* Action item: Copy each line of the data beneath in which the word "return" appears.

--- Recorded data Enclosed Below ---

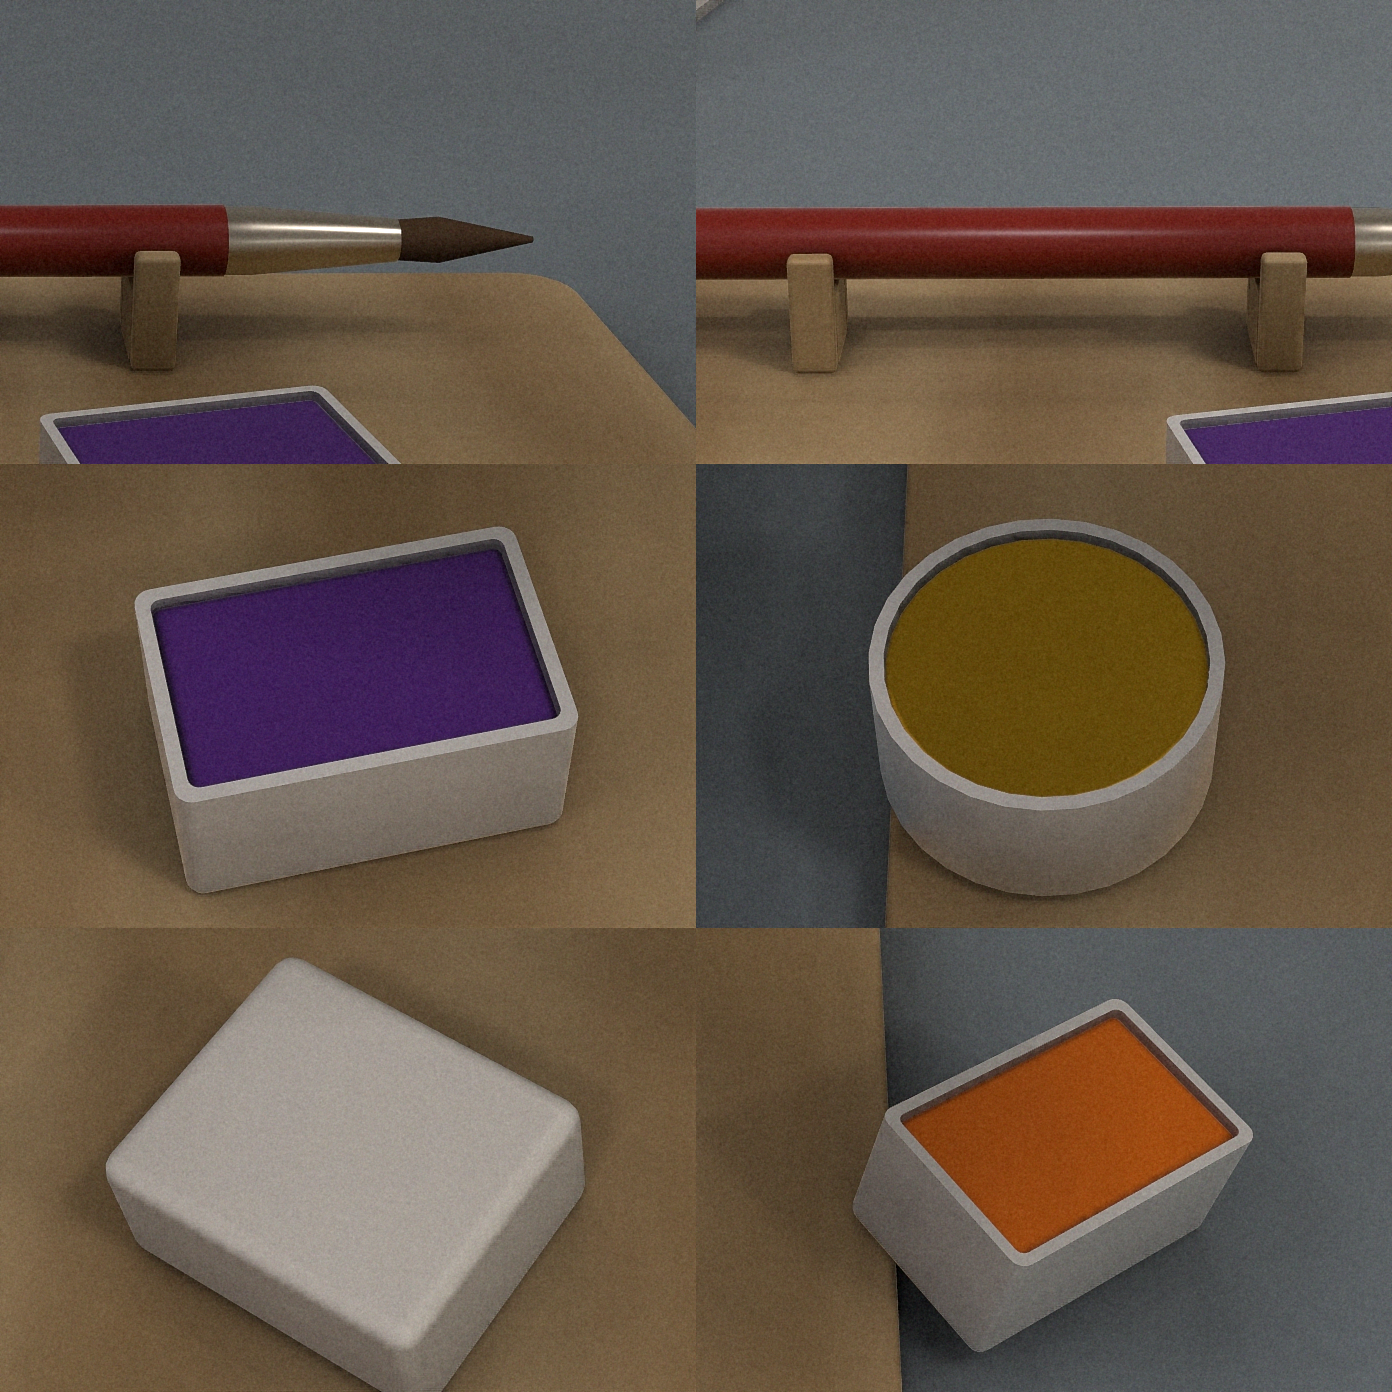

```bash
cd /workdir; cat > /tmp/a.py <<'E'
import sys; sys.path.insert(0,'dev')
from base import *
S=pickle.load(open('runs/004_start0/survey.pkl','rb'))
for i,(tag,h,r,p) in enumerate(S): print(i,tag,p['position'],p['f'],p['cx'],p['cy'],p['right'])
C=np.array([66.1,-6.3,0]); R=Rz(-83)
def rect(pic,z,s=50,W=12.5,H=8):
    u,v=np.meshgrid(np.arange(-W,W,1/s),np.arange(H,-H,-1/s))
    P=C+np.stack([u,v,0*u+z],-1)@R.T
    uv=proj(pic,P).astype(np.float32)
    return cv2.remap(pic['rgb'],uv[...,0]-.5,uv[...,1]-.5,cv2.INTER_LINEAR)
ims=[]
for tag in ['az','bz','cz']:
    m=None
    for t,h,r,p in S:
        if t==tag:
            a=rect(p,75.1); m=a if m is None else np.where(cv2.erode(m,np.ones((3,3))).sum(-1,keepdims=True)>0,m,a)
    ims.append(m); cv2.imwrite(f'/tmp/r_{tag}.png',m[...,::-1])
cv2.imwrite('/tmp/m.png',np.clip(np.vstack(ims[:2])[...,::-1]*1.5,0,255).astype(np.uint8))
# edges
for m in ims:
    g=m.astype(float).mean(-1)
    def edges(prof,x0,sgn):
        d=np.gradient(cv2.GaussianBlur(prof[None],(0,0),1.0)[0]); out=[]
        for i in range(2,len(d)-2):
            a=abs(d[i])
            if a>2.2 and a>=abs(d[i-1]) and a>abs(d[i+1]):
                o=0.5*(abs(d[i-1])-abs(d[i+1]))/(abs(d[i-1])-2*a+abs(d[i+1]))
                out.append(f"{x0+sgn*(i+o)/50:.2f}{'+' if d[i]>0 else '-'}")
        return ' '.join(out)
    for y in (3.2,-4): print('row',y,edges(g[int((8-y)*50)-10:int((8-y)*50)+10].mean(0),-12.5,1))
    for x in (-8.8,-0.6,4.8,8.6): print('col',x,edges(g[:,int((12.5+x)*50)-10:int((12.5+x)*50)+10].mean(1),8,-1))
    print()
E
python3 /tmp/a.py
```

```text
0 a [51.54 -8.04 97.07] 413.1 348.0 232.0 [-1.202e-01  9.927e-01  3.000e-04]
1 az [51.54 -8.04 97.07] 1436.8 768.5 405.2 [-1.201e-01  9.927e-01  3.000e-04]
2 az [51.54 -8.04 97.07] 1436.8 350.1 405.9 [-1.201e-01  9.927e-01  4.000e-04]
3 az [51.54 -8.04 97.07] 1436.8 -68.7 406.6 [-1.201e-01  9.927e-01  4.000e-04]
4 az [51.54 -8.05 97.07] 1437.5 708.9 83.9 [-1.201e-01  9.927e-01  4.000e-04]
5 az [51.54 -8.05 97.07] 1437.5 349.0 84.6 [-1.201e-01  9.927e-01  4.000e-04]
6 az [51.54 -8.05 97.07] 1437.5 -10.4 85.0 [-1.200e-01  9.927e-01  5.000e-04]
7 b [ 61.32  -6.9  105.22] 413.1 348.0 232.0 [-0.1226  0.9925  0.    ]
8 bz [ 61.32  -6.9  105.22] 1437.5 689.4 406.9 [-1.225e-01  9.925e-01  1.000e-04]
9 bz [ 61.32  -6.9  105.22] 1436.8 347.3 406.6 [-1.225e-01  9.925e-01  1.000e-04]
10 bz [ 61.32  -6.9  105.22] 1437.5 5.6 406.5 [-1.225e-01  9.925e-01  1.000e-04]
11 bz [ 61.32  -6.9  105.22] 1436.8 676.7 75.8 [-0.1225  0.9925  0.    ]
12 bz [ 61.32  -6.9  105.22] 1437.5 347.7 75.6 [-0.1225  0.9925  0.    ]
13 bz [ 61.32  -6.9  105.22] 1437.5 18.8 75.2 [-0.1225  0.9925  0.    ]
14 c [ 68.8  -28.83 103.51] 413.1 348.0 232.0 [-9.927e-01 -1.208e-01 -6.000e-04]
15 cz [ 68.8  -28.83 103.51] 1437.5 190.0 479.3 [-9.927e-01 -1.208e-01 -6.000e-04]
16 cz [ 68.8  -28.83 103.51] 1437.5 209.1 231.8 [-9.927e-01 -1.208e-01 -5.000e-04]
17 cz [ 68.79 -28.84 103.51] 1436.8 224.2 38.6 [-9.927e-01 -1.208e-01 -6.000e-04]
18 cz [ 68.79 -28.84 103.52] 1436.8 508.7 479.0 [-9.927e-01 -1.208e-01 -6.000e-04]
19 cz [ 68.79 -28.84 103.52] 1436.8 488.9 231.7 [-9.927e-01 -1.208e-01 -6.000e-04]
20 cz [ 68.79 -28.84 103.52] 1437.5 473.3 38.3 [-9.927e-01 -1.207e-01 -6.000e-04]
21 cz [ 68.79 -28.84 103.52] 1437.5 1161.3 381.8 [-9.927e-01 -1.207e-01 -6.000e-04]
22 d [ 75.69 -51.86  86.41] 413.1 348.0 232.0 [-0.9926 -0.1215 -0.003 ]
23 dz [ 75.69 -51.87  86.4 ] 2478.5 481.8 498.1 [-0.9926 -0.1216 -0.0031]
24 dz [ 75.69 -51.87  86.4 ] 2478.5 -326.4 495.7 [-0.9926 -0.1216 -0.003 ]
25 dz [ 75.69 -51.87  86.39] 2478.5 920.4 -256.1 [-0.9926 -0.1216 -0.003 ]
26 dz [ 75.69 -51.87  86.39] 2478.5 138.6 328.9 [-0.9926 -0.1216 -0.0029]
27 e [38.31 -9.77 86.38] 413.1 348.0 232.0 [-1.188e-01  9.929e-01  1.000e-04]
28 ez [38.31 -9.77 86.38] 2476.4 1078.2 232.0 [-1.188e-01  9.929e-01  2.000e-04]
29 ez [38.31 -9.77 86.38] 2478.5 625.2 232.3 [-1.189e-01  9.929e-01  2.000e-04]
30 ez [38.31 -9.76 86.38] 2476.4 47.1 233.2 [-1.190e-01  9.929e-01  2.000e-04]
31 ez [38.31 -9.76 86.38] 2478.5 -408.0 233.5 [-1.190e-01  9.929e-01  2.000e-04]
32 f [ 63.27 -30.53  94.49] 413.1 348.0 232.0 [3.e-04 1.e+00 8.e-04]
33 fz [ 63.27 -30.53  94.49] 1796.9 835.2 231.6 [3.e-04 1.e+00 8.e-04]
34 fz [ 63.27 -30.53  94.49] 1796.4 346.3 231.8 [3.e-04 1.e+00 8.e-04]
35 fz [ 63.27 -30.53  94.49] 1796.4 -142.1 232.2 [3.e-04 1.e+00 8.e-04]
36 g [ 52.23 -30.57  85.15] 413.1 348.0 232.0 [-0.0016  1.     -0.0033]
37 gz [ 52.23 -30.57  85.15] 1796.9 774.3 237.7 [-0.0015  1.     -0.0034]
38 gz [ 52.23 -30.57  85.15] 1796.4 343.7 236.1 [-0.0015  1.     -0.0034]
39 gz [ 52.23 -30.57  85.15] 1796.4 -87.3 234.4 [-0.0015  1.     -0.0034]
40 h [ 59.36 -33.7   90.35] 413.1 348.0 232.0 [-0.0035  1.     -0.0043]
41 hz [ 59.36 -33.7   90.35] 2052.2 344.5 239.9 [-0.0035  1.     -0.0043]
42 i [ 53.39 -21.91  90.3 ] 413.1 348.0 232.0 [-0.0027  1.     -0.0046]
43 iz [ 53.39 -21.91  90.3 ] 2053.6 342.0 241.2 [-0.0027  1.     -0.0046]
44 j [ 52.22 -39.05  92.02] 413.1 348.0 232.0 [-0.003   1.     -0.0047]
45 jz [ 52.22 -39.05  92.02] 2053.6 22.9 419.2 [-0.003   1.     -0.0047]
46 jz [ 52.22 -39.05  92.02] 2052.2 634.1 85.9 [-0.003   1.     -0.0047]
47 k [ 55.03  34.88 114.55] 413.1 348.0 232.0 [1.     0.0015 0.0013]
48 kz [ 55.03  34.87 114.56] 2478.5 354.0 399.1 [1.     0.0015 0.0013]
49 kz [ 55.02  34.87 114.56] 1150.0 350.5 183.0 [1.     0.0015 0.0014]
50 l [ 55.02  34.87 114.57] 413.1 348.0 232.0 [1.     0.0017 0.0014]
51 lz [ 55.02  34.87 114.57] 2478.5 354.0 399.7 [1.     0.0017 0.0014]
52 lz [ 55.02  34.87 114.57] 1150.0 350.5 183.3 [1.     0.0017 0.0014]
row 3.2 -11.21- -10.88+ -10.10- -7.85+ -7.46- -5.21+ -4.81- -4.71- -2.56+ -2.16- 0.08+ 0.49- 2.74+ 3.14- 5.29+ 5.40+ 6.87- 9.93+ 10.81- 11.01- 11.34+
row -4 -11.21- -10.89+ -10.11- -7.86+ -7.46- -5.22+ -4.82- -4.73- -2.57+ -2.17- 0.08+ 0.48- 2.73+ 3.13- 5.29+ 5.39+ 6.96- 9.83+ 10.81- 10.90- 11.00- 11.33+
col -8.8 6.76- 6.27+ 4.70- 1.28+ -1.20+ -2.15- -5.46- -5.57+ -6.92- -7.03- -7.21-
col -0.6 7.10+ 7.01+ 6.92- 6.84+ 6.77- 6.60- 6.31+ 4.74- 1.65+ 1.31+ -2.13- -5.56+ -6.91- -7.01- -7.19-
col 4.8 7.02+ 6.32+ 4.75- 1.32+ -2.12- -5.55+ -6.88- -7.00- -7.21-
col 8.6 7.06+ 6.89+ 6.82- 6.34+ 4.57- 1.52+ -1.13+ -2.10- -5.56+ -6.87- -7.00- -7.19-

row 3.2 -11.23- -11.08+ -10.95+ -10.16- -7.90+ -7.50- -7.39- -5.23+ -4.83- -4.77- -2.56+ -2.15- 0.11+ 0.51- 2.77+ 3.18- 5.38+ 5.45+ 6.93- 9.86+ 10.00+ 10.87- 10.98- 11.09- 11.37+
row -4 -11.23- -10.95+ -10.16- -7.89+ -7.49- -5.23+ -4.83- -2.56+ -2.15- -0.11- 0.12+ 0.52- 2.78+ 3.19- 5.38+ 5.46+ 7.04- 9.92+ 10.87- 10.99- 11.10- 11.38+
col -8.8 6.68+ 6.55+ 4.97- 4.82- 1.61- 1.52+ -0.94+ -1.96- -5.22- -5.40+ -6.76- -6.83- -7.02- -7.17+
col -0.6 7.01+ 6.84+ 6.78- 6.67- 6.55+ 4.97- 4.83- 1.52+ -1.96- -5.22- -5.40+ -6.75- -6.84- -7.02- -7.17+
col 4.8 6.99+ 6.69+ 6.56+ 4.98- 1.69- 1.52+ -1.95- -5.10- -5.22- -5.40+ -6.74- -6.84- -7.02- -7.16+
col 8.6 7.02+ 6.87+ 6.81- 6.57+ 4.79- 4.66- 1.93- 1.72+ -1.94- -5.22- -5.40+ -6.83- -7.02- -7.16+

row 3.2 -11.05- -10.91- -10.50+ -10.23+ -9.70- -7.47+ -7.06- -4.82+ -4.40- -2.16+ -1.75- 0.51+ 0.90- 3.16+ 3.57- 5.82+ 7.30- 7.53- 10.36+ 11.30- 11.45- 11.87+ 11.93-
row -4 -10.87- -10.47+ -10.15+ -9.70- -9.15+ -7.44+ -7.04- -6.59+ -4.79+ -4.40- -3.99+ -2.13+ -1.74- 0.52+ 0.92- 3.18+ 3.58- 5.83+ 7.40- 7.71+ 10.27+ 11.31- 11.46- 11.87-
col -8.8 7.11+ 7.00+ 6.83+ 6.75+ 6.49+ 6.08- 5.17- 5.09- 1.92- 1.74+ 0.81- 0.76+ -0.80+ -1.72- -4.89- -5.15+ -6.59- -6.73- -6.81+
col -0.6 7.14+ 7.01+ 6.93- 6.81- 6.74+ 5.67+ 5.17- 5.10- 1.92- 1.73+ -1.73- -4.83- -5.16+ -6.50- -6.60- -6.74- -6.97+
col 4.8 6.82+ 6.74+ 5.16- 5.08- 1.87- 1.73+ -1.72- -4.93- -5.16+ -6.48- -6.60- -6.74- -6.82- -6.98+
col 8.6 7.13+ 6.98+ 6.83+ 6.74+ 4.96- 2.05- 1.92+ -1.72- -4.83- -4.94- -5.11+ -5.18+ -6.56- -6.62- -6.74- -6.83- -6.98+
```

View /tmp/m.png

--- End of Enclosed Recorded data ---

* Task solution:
    return cv2.remap(pic['rgb'],uv[...,0]-.5,uv[...,1]-.5,cv2.INTER_LINEAR)
        return ' '.join(out)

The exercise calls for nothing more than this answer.